La Reina y el Cardenal
o
Cuadro de París bajo la Fronda
,
Los hijos de Concini
o
Una intriga de Richelieu
… Estas novelas serán anunciadas en la cubierta. A esta maniobra la llamamos adelantar el éxito. Se hacen saltar los libros en la cubierta hasta que se hacen célebres, y entonces se llega a ser más grande por las obras que no se han hecho que por las que en realidad se ha escrito: El
En prensa
es la hipoteca literaria. Así que, ¿nos reímos un poco? Aquí hay champaña. Ya te puedes imaginar, Lucien, que nuestros hombres han abierto unos ojos grandes como tus platos… ¿Tienes aún platos?

—Los han embargado —exclamó Coralie.

—Comprendo y continuó —dijo Lousteau—. Los libreros creerán en tus manuscritos en cuanto vean uno solo, En librería se pide ver el manuscrito, se tiene la pretensión de leerlo. Dejemos a los libreros su fatuidad: nunca leen los libros; si no, no publicarían tantos. Hector y yo hemos dejado presentir que por cinco mil francos concederás tres mil ejemplares en dos ediciones. Dame el manuscrito de
El arquero
, pasado mañana comemos con los libreros y se lo colocamos.

—¿Quiénes son?

—Dos socios, dos buenos muchachos, bastante decididos en negocios, llamados Fendant y Cavalier. El uno es un antiguo encargado de la casa Vidal y Porchon, y el otro es el viajante más hábil del muelle de los Agustinos, ambos establecidos desde hace un año. Después de haber perdido algún dinero publicando novelas traducidas del inglés, mis dos valientes quieren explotar las novelas indígenas. Corre el rumor de que esos dos comerciantes de papel emborronado arriesgan únicamente los capitales de los demás, pero me imagino que eso de saber a quién pertenece el dinero que te vayan a dar te debe dejar bastante indiferente.

Al cabo de dos días, los dos periodistas estaban invitados a almorzar en la calle Serpente, en el antiguo barrio de Lucien, en donde Lousteau seguía conservando su habitación de la calle de La Harpe y Lucien, que fue a recoger a su amigo, la encontró en el mismo estado que cuando entró en ella por vez primera, la tarde de su introducción en el mundo literario, pero ya no se sorprendió: su educación le había iniciado en las vicisitudes de la vida de los periodistas, y esperaba cualquier cosa.

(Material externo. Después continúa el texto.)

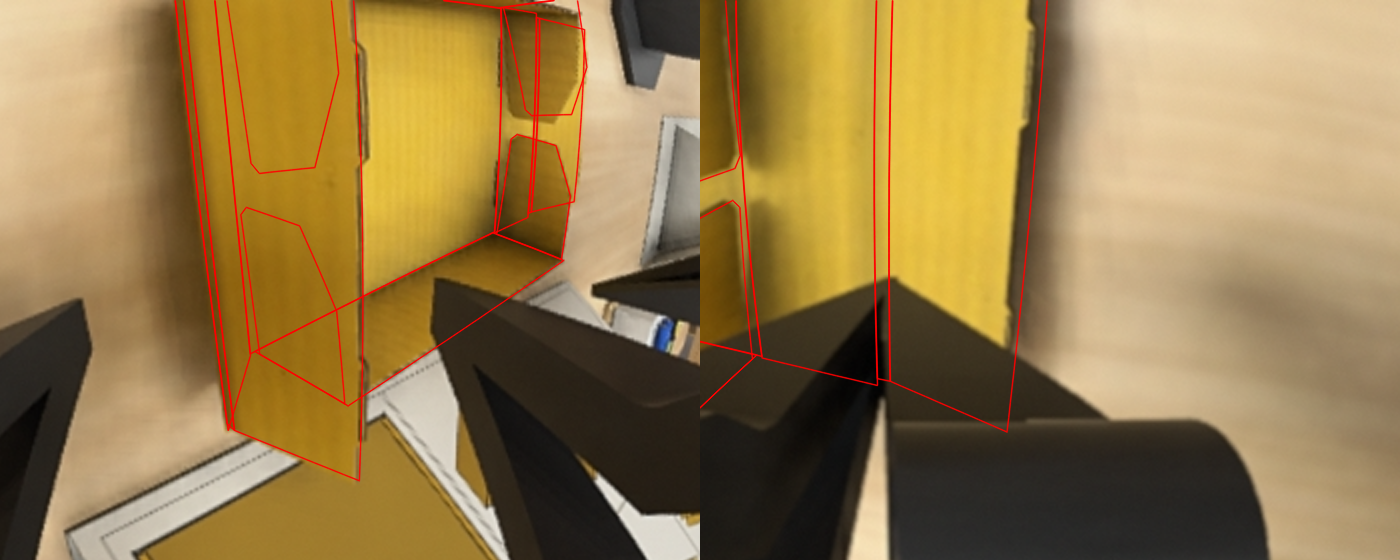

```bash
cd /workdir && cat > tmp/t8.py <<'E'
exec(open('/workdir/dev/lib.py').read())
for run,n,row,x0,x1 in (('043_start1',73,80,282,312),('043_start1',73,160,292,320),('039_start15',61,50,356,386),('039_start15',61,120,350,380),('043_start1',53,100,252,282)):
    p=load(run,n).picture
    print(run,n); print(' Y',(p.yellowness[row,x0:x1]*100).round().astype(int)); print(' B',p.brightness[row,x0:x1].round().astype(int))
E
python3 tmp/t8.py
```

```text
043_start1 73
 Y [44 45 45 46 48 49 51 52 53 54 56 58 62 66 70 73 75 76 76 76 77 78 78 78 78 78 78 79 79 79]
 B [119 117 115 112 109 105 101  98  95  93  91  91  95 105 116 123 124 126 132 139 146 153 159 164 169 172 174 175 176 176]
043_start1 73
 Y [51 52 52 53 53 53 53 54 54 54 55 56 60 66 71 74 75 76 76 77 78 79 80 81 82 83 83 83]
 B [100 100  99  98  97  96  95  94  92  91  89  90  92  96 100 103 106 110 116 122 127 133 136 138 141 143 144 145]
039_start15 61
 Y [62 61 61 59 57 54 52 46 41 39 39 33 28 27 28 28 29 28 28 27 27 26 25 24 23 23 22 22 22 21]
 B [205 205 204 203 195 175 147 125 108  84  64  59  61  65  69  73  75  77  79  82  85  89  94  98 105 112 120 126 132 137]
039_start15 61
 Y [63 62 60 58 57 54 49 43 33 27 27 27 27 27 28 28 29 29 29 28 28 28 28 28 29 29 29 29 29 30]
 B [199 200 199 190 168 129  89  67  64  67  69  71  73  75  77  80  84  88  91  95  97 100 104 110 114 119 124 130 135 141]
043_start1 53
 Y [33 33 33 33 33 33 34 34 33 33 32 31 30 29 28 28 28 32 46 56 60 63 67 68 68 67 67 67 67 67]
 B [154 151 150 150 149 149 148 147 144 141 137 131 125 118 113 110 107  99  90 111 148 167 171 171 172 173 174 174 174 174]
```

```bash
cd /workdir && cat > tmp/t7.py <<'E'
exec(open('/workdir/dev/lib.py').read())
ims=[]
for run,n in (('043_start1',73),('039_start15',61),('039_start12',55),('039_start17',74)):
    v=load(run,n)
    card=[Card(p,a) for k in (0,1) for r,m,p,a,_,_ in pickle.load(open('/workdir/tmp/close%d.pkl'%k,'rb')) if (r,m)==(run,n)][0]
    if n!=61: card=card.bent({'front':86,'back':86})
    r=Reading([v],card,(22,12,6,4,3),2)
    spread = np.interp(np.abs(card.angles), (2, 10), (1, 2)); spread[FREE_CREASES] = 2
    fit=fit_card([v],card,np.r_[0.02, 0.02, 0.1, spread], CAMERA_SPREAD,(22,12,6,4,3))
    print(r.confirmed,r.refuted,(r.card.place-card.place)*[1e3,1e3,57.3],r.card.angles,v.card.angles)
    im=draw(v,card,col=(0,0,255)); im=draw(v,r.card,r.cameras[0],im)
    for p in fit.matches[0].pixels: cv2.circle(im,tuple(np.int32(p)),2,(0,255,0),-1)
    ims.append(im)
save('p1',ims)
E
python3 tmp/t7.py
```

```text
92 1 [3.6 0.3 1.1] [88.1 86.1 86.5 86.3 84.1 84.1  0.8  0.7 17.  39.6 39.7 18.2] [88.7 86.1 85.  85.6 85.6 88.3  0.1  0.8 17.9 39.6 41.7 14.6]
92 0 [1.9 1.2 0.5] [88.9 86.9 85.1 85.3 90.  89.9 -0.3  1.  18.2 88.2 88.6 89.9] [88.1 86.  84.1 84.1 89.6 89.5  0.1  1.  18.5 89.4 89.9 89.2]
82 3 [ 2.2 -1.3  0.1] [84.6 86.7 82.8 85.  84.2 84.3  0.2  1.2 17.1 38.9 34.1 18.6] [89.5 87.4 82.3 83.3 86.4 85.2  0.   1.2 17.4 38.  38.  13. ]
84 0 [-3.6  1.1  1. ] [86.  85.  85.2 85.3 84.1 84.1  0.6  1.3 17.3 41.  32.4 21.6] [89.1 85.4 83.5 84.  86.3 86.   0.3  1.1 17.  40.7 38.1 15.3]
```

El gran hombre de provincias había recibido, jugado y perdido el precio de más de un artículo, perdiendo, además, las ganas de hacerlo; había escrito más de una columna, según los procedimientos ingeniosos que Lousteau le había indicado cuando habían bajado por la calle de La Harpe al Palacio Real. Caído bajo la dependencia de Barbet y de Braulard, traficaba con libros y entradas de teatros; finalmente, no retrocedía ante ningún elogio ni ante ningún ataque; en aquel momento hasta experimentaba una alegría en poder sacar de Lousteau todo el partido posible antes de volver la espalda a los liberales, que se proponía atacar tanto mejor cuanto que los había estudiado muy a fondo. Por su parte, Lousteau recibía, a expensas de Lucien, una suma de quinientos francos en dinero de Fendant y Cavalier bajo la forma de comisión, por haber procurado este futuro Walter Scott a los dos libreros en busca de un Scott francés.

La casa Fendant y Cavalier era una de esas empresas de librería establecidas sin ninguna especie de capital, como por aquel entonces se establecían muchas, y como seguirán estableciéndose mientras los papeleros e impresores continúen dando crédito a los libreros durante el tiempo necesario para jugar seis o siete de estas manos de cartas llamadas publicaciones.